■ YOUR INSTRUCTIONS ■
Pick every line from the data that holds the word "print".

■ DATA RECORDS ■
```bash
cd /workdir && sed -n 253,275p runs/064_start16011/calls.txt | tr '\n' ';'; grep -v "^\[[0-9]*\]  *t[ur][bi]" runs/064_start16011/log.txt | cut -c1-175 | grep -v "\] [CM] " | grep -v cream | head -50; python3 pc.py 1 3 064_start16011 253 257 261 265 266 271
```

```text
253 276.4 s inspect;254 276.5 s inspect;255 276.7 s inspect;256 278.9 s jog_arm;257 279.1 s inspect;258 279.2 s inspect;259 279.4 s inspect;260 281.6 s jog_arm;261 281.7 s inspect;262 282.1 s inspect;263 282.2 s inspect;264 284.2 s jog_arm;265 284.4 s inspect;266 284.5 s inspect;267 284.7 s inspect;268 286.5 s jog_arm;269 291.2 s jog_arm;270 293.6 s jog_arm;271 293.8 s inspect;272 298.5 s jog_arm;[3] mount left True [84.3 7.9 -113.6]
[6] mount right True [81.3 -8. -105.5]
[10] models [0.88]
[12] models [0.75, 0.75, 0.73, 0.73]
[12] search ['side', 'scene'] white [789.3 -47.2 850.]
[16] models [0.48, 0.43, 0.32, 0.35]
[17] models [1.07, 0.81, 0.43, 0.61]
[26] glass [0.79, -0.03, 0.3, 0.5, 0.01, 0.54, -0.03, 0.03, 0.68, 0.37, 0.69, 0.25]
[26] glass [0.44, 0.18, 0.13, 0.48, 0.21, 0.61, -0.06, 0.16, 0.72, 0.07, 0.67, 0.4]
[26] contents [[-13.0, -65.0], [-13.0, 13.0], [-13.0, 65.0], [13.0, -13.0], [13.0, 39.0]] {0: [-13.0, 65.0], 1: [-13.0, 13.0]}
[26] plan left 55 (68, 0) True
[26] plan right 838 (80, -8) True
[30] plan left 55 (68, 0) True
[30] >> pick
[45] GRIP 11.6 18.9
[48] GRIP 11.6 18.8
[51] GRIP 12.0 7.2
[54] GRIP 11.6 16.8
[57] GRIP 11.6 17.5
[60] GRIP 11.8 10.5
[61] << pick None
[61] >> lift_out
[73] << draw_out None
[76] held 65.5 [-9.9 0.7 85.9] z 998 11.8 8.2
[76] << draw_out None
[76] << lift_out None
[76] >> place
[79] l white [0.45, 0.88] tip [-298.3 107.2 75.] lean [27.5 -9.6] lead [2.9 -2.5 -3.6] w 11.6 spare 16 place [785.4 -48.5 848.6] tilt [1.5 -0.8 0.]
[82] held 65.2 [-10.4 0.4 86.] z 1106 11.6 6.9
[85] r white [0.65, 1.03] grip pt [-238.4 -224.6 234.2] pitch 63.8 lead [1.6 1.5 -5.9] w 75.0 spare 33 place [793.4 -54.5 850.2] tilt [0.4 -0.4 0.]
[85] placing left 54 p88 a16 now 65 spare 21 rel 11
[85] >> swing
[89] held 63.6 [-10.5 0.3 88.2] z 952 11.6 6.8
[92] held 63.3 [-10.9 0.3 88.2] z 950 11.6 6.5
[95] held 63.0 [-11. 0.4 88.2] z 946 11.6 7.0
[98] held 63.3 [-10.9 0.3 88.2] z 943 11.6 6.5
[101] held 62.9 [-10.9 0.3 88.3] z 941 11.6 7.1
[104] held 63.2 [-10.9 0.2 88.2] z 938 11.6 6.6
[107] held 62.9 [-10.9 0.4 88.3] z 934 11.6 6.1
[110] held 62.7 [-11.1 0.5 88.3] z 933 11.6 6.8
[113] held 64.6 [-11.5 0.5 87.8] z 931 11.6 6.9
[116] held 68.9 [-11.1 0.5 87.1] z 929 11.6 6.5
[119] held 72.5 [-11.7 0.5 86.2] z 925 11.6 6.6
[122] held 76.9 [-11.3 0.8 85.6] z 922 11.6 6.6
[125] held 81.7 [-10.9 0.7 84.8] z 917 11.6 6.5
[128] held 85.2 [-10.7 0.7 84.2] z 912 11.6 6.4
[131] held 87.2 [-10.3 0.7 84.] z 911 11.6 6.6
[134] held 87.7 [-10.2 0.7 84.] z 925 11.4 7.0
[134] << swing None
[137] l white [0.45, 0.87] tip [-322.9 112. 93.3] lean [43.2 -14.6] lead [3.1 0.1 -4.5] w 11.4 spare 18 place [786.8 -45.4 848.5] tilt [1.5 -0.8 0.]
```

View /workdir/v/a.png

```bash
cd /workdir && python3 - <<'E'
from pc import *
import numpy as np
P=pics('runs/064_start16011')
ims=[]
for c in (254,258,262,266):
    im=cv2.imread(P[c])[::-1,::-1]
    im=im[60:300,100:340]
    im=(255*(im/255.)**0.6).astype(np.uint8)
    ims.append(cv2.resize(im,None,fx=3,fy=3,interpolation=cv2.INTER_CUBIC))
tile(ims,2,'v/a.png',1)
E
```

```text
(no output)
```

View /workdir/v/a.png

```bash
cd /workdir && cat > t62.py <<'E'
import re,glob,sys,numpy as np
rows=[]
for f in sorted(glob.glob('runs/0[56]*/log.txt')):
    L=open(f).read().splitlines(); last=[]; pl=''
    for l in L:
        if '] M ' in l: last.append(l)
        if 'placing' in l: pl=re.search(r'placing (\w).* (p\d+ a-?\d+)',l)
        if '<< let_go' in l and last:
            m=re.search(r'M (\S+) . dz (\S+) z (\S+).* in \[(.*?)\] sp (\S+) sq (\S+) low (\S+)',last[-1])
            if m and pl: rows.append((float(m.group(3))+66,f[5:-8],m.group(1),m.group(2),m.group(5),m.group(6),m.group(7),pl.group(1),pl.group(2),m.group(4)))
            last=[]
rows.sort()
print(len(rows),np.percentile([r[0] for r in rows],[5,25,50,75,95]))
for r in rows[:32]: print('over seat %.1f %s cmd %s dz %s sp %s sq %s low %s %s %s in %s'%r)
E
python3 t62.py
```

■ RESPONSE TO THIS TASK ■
print(len(rows),np.percentile([r[0] for r in rows],[5,25,50,75,95]))
for r in rows[:32]: print('over seat %.1f %s cmd %s dz %s sp %s sq %s low %s %s %s in %s'%r)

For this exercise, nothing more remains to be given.